I've got an extremely simple example that I can't get to work.

I have my domain that models my database, and my Repository.

public interface MyTestRepository extends CrudRepository<MyTest, Integer> {
}

I used http://resttesttest.com/ to test it. For GET Method's it returns me the JSON REST information without any issue.

I can query the endpoint http://localhost:8080/mytest/1 and I get back the information for id=1 from the database.

However, the problem comes in when I try to use the DELETE option. If I run a DELETE on http://localhost:8080/mytest/1 I get

Response to preflight request doesn't pass access control check: No 'Access-Control-Allow-Origin' header is present on the requested resource. Origin 'http://resttesttest.com' is therefore not allowed access. The response had HTTP status code 403.

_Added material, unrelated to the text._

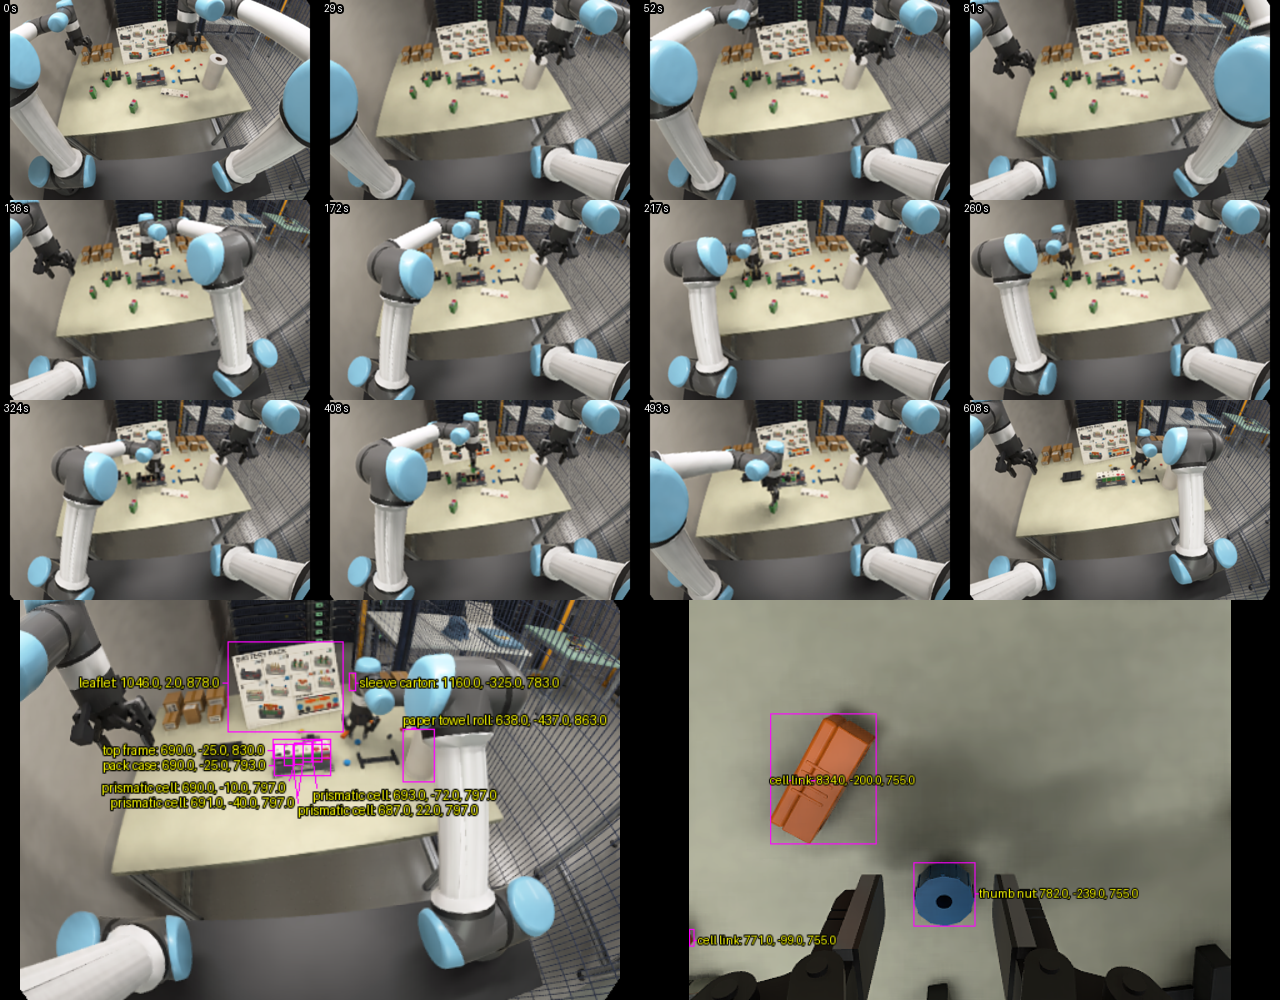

I initially tried the following, but found out that I can't use it because I'm using Spring-data-Rest. https://jira.spring.io/browse/DATAREST-573

@Override
public void addCorsMappings(CorsRegistry registry) {
    registry.addMapping("/**")
        .allowedOrigins("*")
        .allowedMethods("*")
        .allowedHeaders("*")
        .allowCredentials(true).maxAge(3600);
}

I googled around and found this.

How to configure CORS in a Spring Boot + Spring Security application?

So I added

@Bean
public FilterRegistrationBean corsFilter() {
    UrlBasedCorsConfigurationSource source = new UrlBasedCorsConfigurationSource();
    CorsConfiguration config = new CorsConfiguration();
    config.setAllowCredentials(true);
    config.addAllowedOrigin("*");
    config.addAllowedHeader("*");
    config.addAllowedMethod("*");
    source.registerCorsConfiguration("/**", config);
    FilterRegistrationBean bean = new FilterRegistrationBean(new CorsFilter(source));
    bean.setOrder(0);
    return bean;
}

I also found this thread.

Spring Data Rest and Cors

and tried the following code as well, but no luck.

@Bean
public FilterRegistrationBean corsFilter() {
    UrlBasedCorsConfigurationSource source = new UrlBasedCorsConfigurationSource();
    CorsConfiguration config = new CorsConfiguration();
    config.setAllowCredentials(true);
    config.addAllowedOrigin("*");
    config.addAllowedHeader("*");
    config.addAllowedMethod("OPTIONS");
    config.addAllowedMethod("HEAD");
    config.addAllowedMethod("GET");
    config.addAllowedMethod("PUT");
    config.addAllowedMethod("POST");
    config.addAllowedMethod("DELETE");
    config.addAllowedMethod("PATCH");
    source.registerCorsConfiguration("/**", config);
    // return new CorsFilter(source);
    final FilterRegistrationBean bean = new FilterRegistrationBean(new CorsFilter(source));
    bean.setOrder(0);
    return bean;
}

I added a catch all to test which should allow everything CORS wise to pass, however I still keep getting the No 'Access-Control-Allow-Origin' even though I have "*".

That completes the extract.